Acciones de los catequistas con los catequizandos.
Gracias por la formación y preparación permanente en la que están dando grandes signos de catequistas. Dios le pague. Por favor, mire este modelo para su preparación de cada encuentro con los niños y jóvenes.
Los catequistas, como colaboradores esenciales en la misión evangelizadora de la Iglesia, realizan acciones clave con los catequizandos para transmitir la fe de manera sólida, personal y transformadora.
Estas incluyen ser modelos de vida cristiana, impartir una catequesis adaptada y profunda, fomentar la oración y los sacramentos, y atender con caridad a las necesidades específicas de cada grupo, siempre con un enfoque en el testimonio personal y la preparación doctrinal.
1. Ser testigos y modelos de vida cristiana
Los catequistas deben irradiar la fe mediante su ejemplo cotidiano, mostrando generosidad, paciencia y unión con Cristo. Esto es fundamental para que los catequizandos vean en ellos no solo maestros, sino coherentes vivientes del Evangelio.
De igual modo, se insta a los catequistas a proclamar con su vida el valor de la familia cristiana y a acoger a todos sin discriminación: ricos y pobres, nativos y extranjeros.
En contextos remotos como veredas o barrios más lejanos, su testimonio enciende la fe donde solo periódicamente va el sacerdote.

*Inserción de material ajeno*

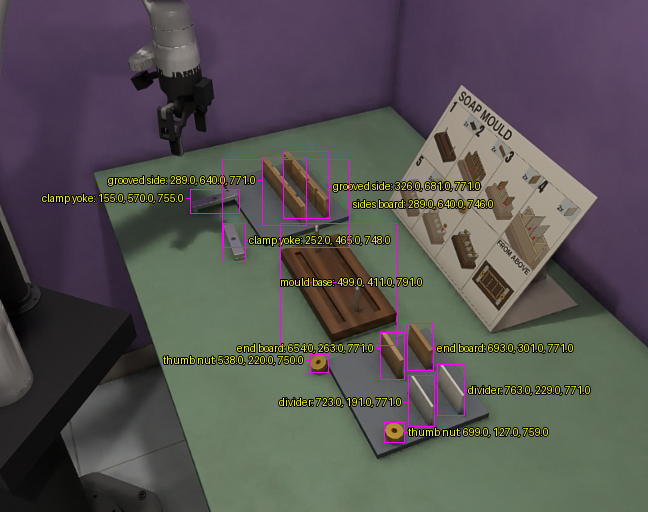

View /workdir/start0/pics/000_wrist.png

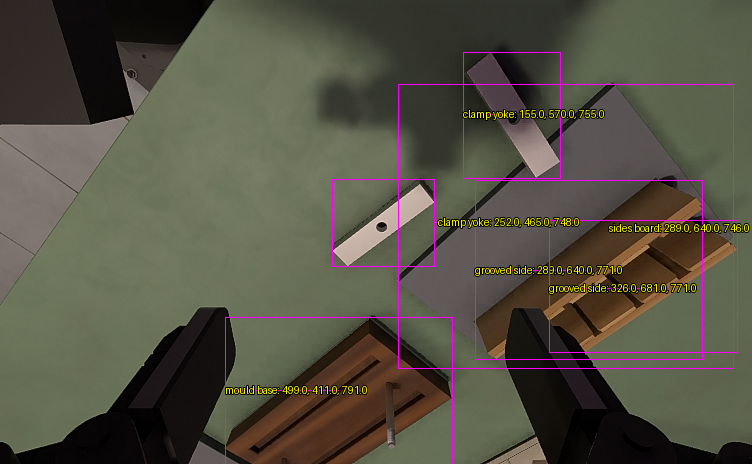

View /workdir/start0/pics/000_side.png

2. Organizar e impartir una catequesis sólida y personalizada
Es esencial organizar bien el catecismo, conociendo la vida de los catequizandos —su familia, dificultades y aspiraciones— para adaptar la enseñanza. Los catequistas deben enseñar personalmente, con palabras claras, interesantes y proporcionales a las necesidades espirituales y al entender de los niños.
Priorizar la catequesis en niños y jóvenes, sembrando la semilla de la fe para preparar a la vivencia de los sacramentos (Bautismo, Reconciliación, Eucaristía) y formar una mentalidad cristiana.
Utilizar herramientas como el Catecismo de la Iglesia Católica y los textos guía editados por la Arquidiócesis de Nueva Pamplona para una formación incisa y continua.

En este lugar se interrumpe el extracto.